In this photo, Richard Durham (smiling on the right) enjoys great music and good company in the popular Chicago South Side nightclub, Club DeLisa, in 1942. From left to right are Phyllis Peltz, Durham’s younger brother Earl and Durham’s wife Clarice, along with Phyllis’ husband and fellow scriptwriter, David Peltz.

Durham loved music. In his Chicago home Durham played, repeatedly, the records of the African American musicians he revered. And this love often fed his creative writing efforts.

For example, in his award-winning Destination Freedom radio drama series about black heroes and heroines (WMAQ, 1948-1950), Durham dramatized the lives of musicians as varied as composer/bandleader Duke Ellington, contralto Marian Anderson, and pianist Fats Waller. In addition, Durham explored the formative years of trumpeter/singer Louis Armstrong, organist Hazel Scott, and pianist/singer Nat King Cole.
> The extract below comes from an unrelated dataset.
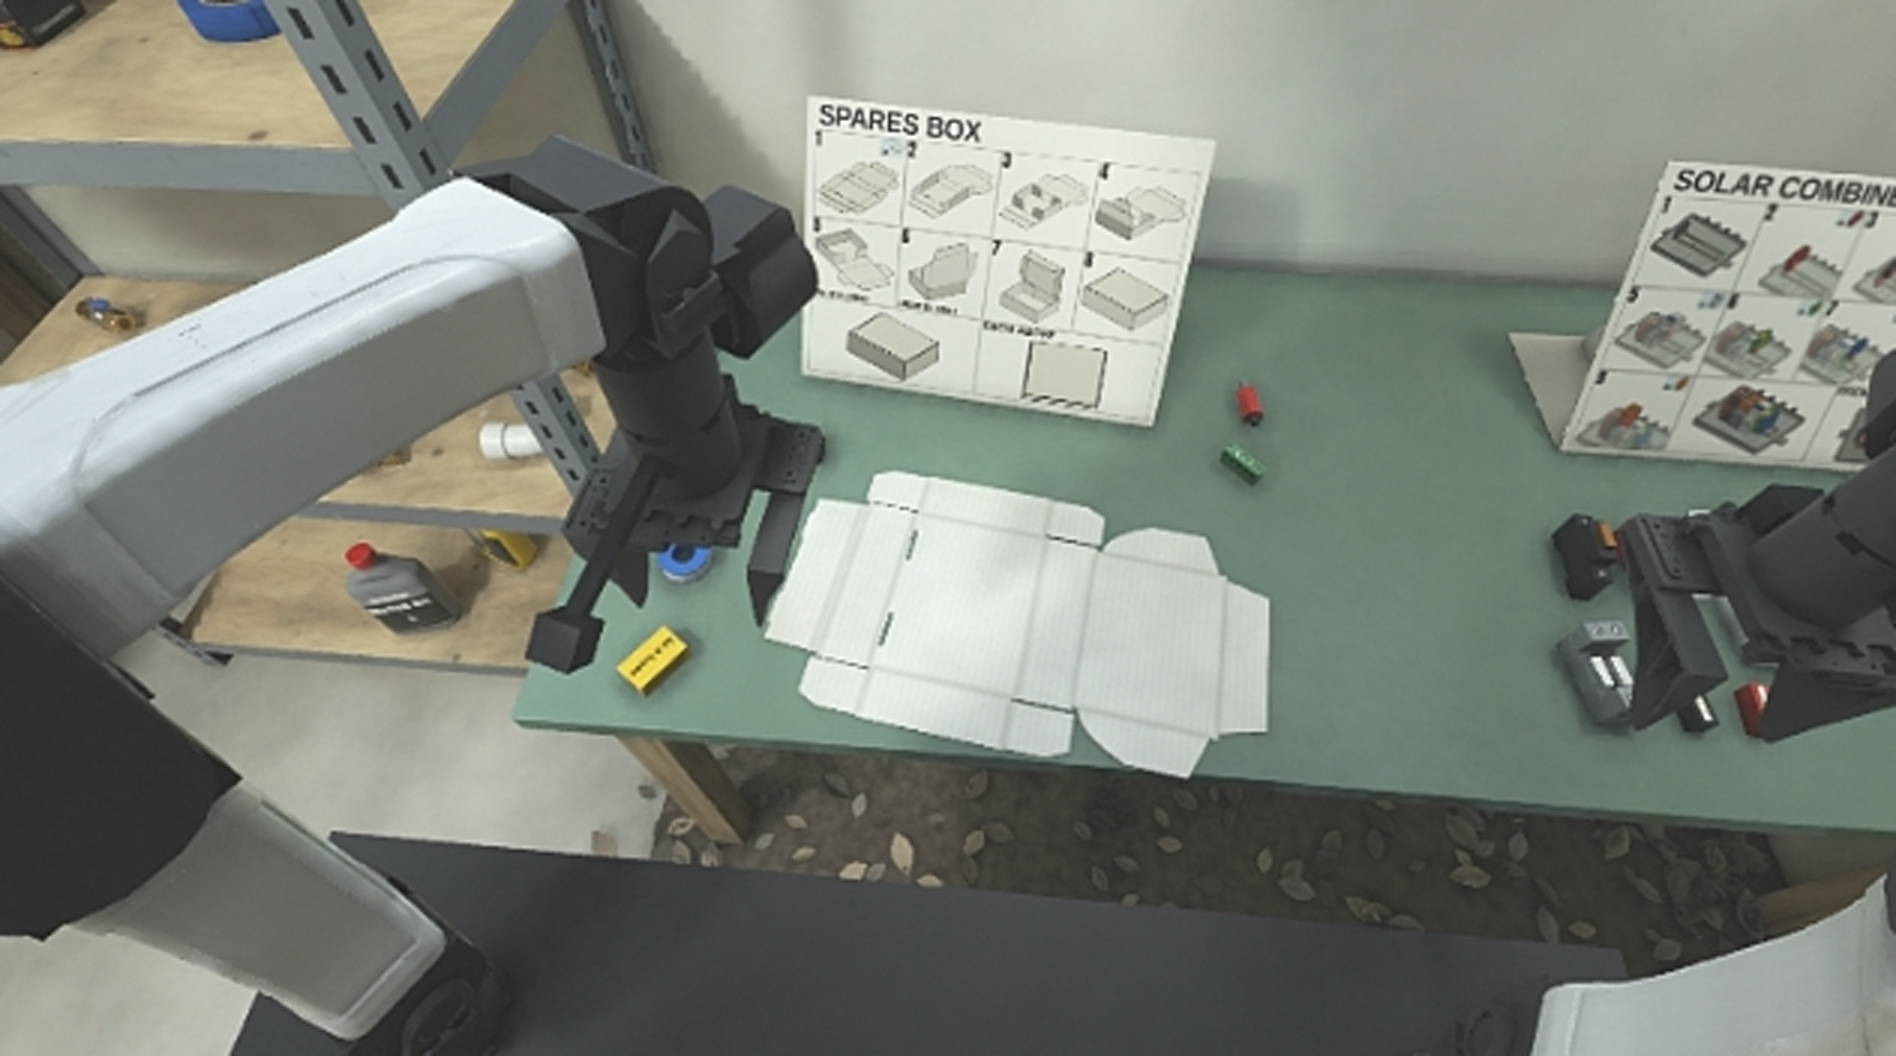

In one Destination Freedom episode, Durham’s inventively revealed how prolific composer/arranger W.C. Handy came to be known as the father of the blues. Durham’s September 12, 1948 script began by presenting Handy as a naive teenager fascinated by the blues. Working as a water boy for a prison chain gang, Handy carried water to a prisoner named Lemon—Durham’s salute to the great blues singer/guitarist, Blind Lemon Jefferson.

Young Handy asked Lemon what the blues was all about. Lemon replied:

Lemon:  Blues, Water Boy, is your heart. It’s a train callin’ you.

It’s a woman minus a man. It’s talk turned into music.

It’s music that gets down to the rocky bottom.

Sometimes it’s a sad song.

Handy:  Then why you sing it?

Lemon:  The blues regenerates a man, Water Boy.

Handy:   Will it regenerate me?

Lemon:  (Laughs.) Get yourself a good guitar. Maybe I’ll teach

you to see for yourself.

Handy saved his earnings and purchased a guitar. But Handy’s religious mother and father discouraged his blues infatuation. In a clever turn, Durham’s narrator stated:

Narrator:   Mrs. Handy called in Professor Bach, a doctor of music, who examined

the patient from bass to treble clef and diagnosed his ailment.

Professor Bach found that young Handy suffered from “a severe dis-temperment of the pentatonic scales,” with “an overgrowth of the minor chords tending towards dissonance”— Durham’s creative description of the musical elements that make up the blues. Professor Bach recommended that Handy study music’s “proper,” translate classical, elements.

Durham’s script then noted that during the next twenty years, Handy mastered those musical elements. But the draw of the music of his people remained strong, pushing Handy to search for a “good, rich music that’s got a language and body.” One cool evening, Handy landed in St. Louis and heard a woman humming “an odd tune.” Handy asked about the tune and she said that because of her troubles with her man, “I hate to see the evenin’ sun go down.”

This line opens “The St. Louis Blues,” the tune most associated with W. C. Handy. Durham’s narrator ends the episode indicating that Handy, the former water boy:

Narrator:   Put down the words of blues from Memphis to Mobile, New Orleans

and Texas, and soon he had a whole world singing blues. He had set down on

paper a new American music.

According to Durham’s longtime friend and fellow writer Studs Terkel, “Dick had this talent of capturing the idiom, not just the African American, [but also] the American idiom. He was just gifted.”

As were the musicians Durham wrote about and cherished.

So during Black Music Month 2015, let’s all celebrate the host of African American women and men who create musical magic, enriching our lives and touching our souls.